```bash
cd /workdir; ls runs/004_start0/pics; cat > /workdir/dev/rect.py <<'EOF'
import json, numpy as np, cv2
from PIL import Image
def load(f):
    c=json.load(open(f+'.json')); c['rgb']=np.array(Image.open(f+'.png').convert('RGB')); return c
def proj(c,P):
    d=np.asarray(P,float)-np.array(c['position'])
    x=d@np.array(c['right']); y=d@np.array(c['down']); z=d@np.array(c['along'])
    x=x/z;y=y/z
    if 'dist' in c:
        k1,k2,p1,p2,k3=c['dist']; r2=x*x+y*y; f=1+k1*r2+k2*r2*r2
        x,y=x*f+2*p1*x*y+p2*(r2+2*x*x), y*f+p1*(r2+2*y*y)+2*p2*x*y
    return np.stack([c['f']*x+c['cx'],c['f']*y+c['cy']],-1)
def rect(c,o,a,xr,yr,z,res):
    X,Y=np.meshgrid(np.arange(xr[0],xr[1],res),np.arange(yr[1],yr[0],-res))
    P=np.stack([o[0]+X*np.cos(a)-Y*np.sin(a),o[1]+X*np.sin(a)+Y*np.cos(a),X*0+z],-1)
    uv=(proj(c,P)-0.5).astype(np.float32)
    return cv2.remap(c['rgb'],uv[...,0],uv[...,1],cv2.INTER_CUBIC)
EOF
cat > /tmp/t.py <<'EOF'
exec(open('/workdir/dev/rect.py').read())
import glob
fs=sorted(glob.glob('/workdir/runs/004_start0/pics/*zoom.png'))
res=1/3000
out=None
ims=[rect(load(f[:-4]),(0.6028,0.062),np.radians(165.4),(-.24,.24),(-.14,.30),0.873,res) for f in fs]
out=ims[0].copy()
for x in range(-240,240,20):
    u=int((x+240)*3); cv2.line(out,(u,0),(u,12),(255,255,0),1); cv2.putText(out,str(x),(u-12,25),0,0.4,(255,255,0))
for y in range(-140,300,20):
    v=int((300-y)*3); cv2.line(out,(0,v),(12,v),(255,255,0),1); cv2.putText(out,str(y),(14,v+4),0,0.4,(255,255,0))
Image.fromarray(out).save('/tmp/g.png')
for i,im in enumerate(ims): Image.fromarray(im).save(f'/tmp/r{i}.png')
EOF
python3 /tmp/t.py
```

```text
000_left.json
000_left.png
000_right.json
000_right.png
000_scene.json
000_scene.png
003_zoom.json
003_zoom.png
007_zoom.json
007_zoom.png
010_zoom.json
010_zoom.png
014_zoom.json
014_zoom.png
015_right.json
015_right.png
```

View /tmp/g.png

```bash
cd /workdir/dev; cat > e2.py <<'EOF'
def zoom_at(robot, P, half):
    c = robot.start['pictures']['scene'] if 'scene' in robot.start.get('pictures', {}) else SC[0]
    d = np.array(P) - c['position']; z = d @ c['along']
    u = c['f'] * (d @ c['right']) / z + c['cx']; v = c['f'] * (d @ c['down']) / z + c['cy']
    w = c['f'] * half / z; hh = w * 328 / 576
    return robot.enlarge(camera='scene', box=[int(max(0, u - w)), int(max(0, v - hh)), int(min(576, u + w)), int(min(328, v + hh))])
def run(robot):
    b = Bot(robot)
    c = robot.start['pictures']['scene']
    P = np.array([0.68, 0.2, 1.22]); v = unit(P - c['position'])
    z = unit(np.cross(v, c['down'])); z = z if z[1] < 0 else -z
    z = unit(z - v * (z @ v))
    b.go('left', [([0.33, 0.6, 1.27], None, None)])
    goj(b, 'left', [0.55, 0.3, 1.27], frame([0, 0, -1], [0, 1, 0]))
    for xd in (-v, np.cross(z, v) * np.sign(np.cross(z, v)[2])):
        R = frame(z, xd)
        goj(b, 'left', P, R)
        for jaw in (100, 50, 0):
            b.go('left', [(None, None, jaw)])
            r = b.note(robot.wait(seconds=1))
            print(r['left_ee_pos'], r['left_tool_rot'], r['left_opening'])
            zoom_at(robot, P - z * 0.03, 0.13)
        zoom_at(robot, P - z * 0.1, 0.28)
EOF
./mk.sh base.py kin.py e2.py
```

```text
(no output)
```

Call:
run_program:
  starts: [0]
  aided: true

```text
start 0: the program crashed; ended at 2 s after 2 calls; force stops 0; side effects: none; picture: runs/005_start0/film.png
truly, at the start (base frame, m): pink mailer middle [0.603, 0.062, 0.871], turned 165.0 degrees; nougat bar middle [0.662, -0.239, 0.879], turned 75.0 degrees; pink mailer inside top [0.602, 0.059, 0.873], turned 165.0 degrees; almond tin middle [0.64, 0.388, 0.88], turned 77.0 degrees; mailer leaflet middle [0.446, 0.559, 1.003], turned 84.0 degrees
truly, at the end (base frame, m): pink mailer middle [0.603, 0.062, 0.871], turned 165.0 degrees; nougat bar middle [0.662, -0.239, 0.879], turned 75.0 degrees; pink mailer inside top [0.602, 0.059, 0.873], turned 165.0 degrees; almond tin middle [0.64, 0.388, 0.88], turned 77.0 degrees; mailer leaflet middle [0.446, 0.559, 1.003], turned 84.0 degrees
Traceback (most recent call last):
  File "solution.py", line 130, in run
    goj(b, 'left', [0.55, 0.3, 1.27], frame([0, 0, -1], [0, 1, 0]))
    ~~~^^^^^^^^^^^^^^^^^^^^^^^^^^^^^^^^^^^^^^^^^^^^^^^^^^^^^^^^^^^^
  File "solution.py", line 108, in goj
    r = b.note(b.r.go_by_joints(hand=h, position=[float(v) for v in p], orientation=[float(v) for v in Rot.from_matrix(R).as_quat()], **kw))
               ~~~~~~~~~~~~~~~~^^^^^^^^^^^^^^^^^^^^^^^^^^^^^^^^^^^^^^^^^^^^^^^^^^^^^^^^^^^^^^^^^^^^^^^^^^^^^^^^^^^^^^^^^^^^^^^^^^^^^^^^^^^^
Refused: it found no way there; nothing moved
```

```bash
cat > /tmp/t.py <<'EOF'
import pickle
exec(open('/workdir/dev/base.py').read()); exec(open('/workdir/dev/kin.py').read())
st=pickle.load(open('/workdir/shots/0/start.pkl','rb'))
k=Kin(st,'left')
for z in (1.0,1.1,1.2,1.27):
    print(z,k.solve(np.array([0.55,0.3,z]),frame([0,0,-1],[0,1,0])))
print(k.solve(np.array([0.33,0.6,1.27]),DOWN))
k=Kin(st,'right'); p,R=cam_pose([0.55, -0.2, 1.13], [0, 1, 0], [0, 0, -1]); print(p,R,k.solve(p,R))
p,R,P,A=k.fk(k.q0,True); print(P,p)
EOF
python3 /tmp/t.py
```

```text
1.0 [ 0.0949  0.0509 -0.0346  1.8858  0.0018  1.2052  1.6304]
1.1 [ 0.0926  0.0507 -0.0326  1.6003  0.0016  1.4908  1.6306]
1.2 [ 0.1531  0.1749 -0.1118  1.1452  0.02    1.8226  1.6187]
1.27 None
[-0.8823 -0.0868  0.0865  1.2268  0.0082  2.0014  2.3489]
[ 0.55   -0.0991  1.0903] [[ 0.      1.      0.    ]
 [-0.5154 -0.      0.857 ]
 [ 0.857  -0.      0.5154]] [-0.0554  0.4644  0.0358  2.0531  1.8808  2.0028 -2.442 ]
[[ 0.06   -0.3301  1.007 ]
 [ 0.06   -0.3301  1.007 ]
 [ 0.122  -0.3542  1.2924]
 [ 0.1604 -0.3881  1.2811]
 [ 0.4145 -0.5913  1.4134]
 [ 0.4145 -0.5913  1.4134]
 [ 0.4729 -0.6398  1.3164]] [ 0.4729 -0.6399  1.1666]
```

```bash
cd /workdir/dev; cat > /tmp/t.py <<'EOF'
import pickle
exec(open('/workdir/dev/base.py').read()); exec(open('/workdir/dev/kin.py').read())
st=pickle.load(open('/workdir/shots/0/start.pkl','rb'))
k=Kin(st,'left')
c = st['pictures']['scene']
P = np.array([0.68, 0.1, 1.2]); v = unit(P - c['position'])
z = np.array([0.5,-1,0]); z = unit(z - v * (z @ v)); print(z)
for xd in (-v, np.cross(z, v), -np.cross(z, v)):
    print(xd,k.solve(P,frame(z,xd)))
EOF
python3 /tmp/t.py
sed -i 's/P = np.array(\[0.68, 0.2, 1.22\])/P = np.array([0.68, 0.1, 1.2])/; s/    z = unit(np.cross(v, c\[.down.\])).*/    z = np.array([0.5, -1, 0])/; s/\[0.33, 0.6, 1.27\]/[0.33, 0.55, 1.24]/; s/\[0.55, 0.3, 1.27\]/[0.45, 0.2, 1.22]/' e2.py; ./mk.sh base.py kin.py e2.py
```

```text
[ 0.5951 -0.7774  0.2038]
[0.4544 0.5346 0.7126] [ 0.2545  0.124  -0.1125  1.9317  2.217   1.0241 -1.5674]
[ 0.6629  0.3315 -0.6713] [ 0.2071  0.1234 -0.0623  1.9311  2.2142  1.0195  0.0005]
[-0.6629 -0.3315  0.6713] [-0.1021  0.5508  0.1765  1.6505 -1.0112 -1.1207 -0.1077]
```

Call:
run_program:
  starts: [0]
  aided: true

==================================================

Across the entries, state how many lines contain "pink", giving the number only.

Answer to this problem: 2